Steve Loughton is hoping to impart some of the wisdom he has learned during his 45 years in the catering equipment industry on those that might benefit from it after officially launching his own consulting service today.
Mr Loughton retired from the industry yesterday following his final shift as managing director of Hoshizaki UK. This morning the website for his new venture, Cupola Consulting, went live to mark the next chapter in his career.
While he does not expect Cupola to take up all his time, he hopes the strategy, change management and mentoring services he can offer will help to make a difference where it is needed.
“The idea of it is to work on two or three key areas really,” he explained. “Number one is individuals – helping them realise their potential, helping them to grow and mentoring them, but then possibly also working with their companies to see how they can work on their strategy, growth plans and those kind of things. The way I describe it is that it is about discovering and developing personal and business success.”
Although Cupola is framed at hospitality professionals, Mr Loughton said he was not averse to working with individuals from other sectors.
“If someone came along from another industry – and I hope someone does – and says, ‘ok, I am X, Y, Z years old, I am not really quite sure where I am going or what I am doing or what the world is going to look like in 10 years and how I skill myself for it’, then I am not saying I have got all the answers but I can certainly take a step back and help them think about their own skill-sets and where they might fit into what is an increasingly turbulent environment.
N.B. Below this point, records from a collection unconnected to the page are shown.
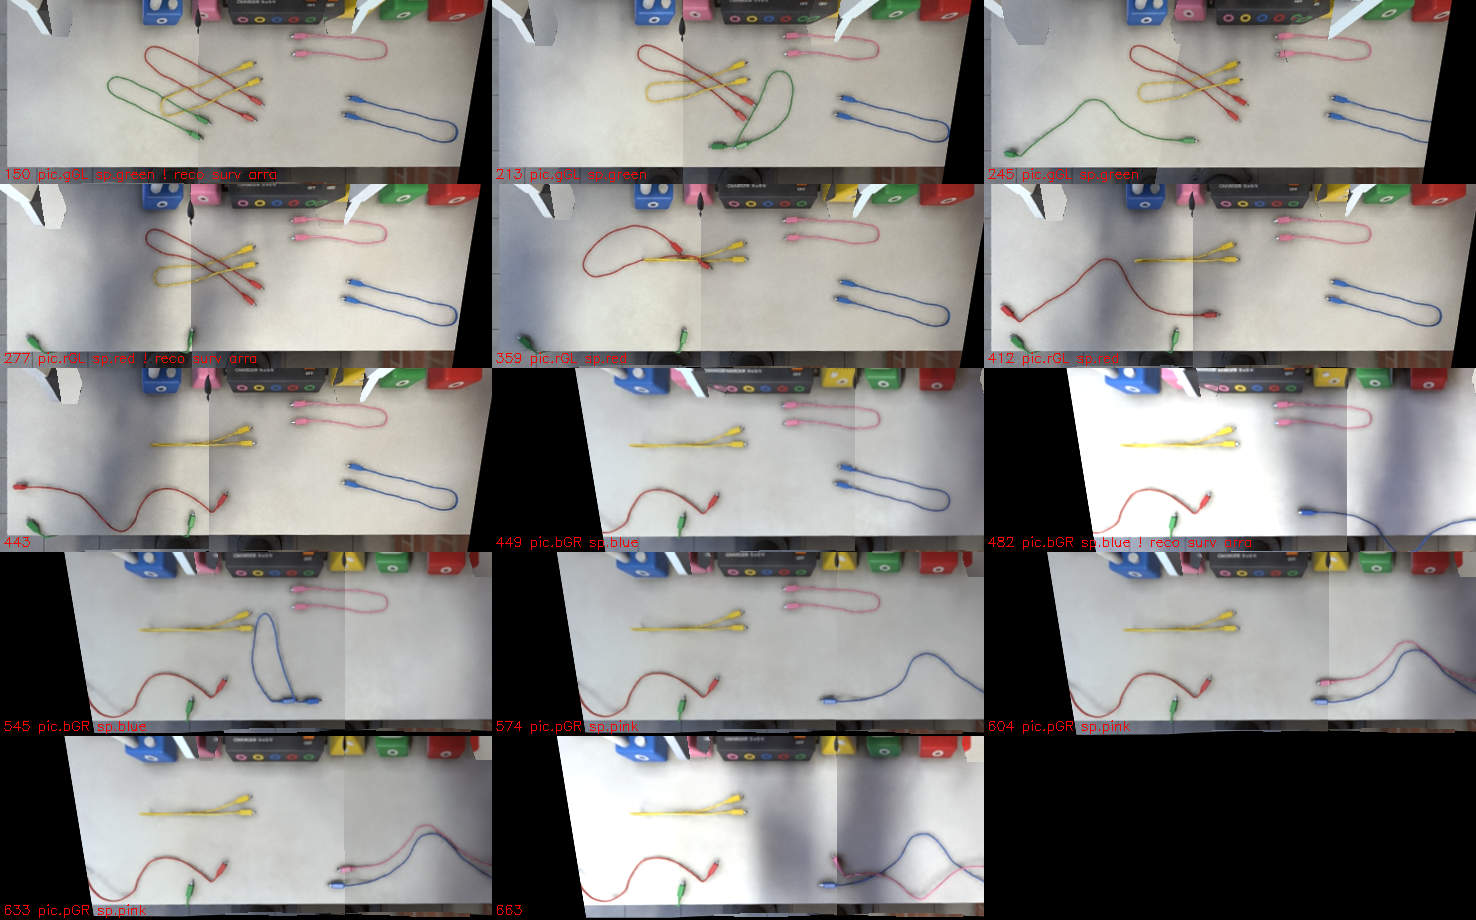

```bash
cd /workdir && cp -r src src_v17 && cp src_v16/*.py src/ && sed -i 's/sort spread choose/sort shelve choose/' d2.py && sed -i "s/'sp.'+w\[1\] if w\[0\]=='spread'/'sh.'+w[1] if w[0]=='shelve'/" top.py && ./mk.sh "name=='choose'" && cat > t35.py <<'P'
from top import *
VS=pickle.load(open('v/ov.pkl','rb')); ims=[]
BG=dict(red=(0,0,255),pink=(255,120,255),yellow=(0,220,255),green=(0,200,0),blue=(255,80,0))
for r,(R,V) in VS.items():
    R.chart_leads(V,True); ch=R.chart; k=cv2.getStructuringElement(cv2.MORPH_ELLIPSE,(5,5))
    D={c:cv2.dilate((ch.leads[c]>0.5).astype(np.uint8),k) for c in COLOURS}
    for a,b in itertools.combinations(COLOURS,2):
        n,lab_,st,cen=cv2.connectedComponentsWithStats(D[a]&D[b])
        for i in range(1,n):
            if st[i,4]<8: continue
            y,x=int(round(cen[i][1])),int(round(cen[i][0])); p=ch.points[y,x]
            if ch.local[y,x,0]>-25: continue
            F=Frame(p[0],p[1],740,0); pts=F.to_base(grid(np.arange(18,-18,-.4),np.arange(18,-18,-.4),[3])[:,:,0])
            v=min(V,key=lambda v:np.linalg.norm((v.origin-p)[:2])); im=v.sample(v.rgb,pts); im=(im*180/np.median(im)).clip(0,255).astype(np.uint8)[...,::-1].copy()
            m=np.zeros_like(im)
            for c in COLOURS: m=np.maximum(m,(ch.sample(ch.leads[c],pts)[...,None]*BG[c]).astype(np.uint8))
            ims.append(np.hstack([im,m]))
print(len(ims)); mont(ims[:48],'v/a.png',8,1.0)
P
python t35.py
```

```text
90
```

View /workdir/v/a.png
While that is a trendy kind of phrase, the truth is that it is pretty turbulent and we don’t know what’s coming tomorrow.”
Mr Loughton’s spells running major multimillion pound industry players such as Enodis, Standex, Jestic and Hoshizaki has taken him across EMEA and North America and seen him build up considerable experience of entering new markets, consolidating businesses and growing market share.
He admits that the prospect of launching his own venture was not something that had appealed to him until more recently, but his retirement had made him consider the importance of helping to develop others.
“It is very interesting – I never wanted to run my own business in my life, ever, I have been a paid employee for 45 years, but over the last few years – and I think it is partly a function of getting a little bit older – you start to look around at people that are perhaps younger than yourself and you think they could probably benefit from a lot of what I had coming through my career, which was certain managers, certain mentors, actually training you, helping you and growing you, even though they weren’t doing it formally.”